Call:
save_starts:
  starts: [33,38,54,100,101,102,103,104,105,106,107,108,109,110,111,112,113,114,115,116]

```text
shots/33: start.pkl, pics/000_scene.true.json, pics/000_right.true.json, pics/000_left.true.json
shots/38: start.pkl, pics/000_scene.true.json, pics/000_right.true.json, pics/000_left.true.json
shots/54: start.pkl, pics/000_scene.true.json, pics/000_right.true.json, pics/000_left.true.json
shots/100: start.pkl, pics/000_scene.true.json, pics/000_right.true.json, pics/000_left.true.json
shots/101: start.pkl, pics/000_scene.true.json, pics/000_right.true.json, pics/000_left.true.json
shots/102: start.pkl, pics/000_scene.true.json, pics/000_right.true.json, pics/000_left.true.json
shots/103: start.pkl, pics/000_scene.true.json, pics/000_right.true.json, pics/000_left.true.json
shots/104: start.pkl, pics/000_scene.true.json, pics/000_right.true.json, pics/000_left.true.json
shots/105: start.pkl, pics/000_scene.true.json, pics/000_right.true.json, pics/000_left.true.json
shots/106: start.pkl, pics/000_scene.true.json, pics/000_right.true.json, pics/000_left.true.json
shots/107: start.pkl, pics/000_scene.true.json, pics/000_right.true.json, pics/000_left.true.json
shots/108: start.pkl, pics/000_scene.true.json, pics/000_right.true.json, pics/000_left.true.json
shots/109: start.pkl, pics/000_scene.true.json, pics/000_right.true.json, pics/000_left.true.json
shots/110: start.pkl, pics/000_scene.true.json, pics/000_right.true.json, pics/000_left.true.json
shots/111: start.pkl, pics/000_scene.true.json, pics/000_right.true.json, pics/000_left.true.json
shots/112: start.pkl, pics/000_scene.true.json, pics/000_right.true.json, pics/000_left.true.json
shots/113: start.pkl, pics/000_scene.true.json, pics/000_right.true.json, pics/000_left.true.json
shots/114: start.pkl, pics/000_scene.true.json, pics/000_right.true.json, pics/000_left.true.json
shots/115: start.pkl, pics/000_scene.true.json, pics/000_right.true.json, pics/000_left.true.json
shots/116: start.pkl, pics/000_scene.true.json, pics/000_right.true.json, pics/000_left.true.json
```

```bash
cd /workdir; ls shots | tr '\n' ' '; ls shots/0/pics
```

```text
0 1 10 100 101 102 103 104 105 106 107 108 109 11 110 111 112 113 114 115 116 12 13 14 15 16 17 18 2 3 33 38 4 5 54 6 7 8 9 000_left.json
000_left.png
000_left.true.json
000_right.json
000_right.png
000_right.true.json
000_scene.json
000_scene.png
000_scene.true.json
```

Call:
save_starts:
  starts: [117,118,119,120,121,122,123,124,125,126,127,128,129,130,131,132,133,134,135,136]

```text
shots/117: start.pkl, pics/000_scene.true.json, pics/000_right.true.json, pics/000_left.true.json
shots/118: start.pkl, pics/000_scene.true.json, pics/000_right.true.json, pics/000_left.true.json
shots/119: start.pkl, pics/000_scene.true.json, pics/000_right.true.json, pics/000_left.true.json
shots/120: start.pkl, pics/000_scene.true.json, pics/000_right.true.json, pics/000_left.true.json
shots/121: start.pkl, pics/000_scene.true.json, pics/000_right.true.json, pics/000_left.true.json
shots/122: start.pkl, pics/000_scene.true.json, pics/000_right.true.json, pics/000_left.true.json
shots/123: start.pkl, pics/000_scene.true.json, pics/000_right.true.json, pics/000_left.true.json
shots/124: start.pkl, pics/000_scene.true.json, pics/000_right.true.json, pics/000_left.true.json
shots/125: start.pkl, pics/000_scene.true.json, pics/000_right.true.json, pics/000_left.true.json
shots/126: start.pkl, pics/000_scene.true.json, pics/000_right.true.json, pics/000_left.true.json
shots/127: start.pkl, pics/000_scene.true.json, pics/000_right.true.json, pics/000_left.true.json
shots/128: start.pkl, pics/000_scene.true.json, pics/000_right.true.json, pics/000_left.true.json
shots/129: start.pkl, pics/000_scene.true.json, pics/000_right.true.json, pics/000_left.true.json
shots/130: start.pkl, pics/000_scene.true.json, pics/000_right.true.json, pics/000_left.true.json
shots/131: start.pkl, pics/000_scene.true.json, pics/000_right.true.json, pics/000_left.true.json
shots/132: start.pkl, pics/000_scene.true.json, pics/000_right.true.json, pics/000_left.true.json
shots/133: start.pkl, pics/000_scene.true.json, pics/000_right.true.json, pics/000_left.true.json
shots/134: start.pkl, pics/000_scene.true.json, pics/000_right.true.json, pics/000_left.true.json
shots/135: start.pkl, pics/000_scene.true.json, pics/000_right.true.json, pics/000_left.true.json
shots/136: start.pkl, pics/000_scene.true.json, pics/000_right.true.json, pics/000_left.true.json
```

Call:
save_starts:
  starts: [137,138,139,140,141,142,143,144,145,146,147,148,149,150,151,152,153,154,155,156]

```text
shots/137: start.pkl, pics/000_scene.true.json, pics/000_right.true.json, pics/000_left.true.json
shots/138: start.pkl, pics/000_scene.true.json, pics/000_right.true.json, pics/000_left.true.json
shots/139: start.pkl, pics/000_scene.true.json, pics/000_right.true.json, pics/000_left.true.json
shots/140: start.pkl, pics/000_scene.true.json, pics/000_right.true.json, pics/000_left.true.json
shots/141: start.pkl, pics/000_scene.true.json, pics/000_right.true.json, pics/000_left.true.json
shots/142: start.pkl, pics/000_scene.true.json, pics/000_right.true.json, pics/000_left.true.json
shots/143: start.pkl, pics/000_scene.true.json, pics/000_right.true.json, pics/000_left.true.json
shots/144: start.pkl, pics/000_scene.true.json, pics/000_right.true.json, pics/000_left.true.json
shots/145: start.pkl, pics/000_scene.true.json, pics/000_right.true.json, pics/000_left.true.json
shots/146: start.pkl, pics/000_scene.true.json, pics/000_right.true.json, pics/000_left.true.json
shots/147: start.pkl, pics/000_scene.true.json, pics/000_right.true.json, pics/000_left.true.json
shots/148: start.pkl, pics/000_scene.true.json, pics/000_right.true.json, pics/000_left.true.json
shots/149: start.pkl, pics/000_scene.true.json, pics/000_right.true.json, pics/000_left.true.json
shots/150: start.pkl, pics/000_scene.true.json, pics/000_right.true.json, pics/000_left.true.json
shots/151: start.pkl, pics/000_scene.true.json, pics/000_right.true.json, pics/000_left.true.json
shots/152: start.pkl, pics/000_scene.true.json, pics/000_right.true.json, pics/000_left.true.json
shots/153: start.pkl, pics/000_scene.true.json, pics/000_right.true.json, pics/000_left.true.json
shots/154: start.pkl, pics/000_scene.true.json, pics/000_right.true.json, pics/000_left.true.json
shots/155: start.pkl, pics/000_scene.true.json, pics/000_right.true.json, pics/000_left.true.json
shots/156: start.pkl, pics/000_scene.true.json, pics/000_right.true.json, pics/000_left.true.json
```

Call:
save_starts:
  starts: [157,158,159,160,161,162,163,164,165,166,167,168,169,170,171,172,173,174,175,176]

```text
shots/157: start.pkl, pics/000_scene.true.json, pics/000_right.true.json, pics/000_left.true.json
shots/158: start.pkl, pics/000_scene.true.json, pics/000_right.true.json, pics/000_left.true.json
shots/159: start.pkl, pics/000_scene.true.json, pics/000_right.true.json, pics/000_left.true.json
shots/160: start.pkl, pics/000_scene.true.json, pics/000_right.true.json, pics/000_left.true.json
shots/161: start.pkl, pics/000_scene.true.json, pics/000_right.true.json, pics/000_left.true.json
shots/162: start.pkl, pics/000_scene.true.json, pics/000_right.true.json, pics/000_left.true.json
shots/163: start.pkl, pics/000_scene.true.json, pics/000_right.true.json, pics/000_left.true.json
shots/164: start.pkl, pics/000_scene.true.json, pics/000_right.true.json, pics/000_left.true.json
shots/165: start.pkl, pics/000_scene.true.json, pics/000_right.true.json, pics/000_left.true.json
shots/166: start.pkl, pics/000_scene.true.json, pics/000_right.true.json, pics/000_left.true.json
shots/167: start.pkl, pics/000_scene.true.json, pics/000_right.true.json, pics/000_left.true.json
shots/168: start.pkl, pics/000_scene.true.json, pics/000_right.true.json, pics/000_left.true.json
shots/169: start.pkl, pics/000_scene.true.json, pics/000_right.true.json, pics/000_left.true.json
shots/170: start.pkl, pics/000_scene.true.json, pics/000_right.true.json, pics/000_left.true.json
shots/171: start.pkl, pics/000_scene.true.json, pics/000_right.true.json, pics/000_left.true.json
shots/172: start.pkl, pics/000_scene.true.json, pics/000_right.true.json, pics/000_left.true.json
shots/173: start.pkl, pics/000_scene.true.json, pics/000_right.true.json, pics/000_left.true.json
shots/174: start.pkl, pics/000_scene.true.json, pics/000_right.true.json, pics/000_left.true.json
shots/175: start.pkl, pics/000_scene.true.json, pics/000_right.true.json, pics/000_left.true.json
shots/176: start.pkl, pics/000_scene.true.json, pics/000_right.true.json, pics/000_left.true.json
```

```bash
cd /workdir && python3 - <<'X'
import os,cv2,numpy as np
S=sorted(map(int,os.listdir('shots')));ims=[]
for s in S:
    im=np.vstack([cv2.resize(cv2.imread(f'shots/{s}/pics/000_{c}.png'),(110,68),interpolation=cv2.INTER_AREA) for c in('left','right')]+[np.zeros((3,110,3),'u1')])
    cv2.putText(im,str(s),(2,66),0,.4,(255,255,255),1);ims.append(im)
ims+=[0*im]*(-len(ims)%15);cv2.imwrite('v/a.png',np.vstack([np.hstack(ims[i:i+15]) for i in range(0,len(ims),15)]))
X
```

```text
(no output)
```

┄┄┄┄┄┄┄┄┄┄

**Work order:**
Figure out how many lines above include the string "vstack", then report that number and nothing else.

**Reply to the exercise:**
2